Set up a Nextcloud session at our office to start and get away from Google. Unfortunately we don’t have public ip addresses and the one from the ISP is dynamic so we decided to use Nginx reverse proxy servers installed on Digital Ocean and just tunnel out the necessary ports we need access to. Attached a very quick and simple drawing of how this works:
Everything works great, the only problem we discovered recently is large file uploads. It seems that this is not a shortcoming I can’t get around and keep getting error 413.
For the record on the LAN Nextcloud is running with Apache, no issue whatsoever, only when I use through the proxies.

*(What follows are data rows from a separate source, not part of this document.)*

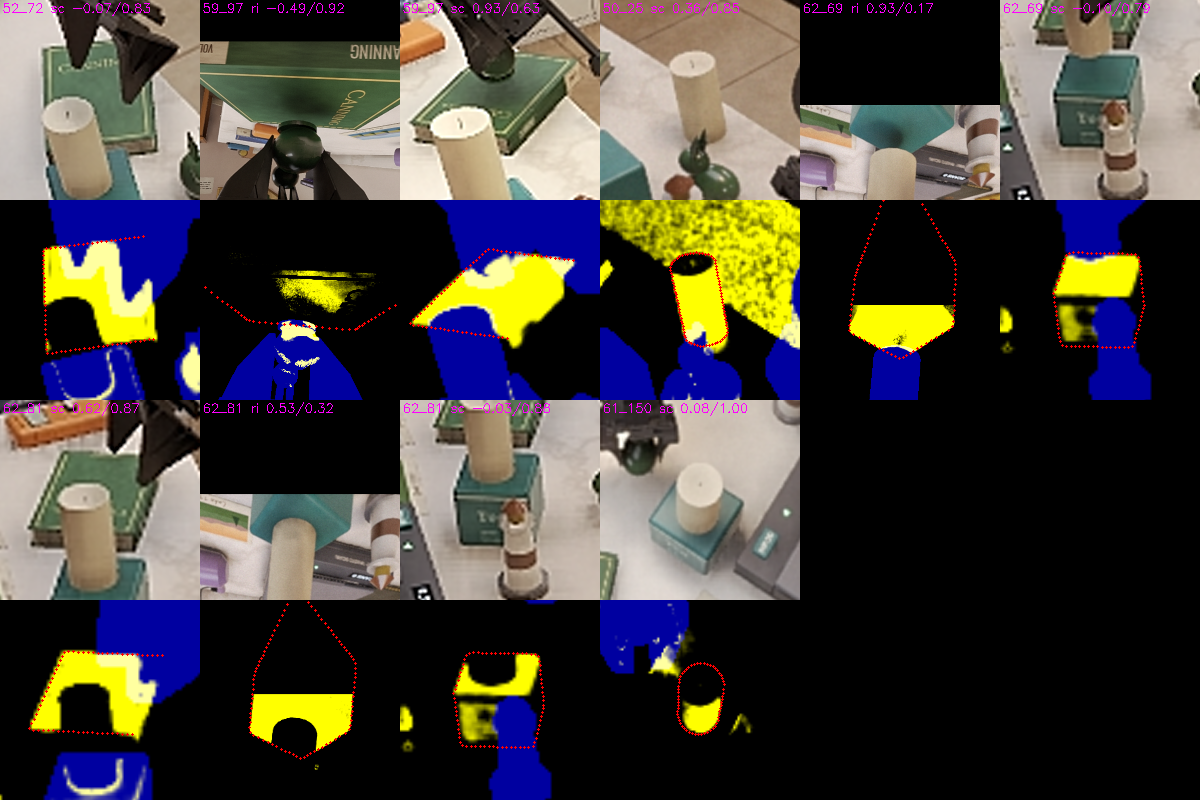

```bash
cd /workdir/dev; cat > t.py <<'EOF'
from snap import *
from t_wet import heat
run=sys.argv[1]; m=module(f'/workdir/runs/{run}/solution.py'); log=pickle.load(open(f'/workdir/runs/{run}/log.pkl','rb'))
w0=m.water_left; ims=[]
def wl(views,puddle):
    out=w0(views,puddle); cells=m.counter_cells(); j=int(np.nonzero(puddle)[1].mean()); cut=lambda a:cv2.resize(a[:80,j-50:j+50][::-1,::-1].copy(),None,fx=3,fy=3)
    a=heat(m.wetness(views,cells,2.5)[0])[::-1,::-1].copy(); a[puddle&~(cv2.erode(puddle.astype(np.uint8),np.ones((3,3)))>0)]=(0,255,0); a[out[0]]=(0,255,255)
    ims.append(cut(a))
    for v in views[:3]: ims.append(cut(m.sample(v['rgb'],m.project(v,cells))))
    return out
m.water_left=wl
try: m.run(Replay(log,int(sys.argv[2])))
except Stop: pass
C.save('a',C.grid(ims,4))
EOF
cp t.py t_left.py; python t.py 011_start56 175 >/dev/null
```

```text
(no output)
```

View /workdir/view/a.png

No issues are appearing in the access or error logs, only the browser reports error 413.
Any help or guidance would be much appreciated!
P.S: Will add the rest of the configs, can’t post more than 2 links… And Yes I did research, spent 3 days on this already, can’t seem to figure it out. My last reference is from here: https://www.c-rieger.de/nextcloud-installation-guide/#c01
Ok… so a looooong time gone, had to move the office, holidays etc. but figured quite a while ago and updated the above posted config files from pastebin accordingly.
As the nginx manual suggests the context of the client_max_body_size module is http, server, location and I originally had it only in the main nginx.conf. So yea, jokes on me. Hope this can help someone in the future.
I have the same problem on nexcloud 14, I still haven’t found a solution, I’m working on it.
My architecture is a dedicated server on ubuntu 18.04 with a apache2 is a nginx in reverse proxy. However, I looked in all the server configuration files is also the .htaccess everything seems well configured.
What fixed for me is to make sure that client_max_body_size 0 is present in both my nginx.conf (under the http section) and nextcloud,conf (under the server section).
I updated my .conf files accordingly on pastebin so that could give an idea.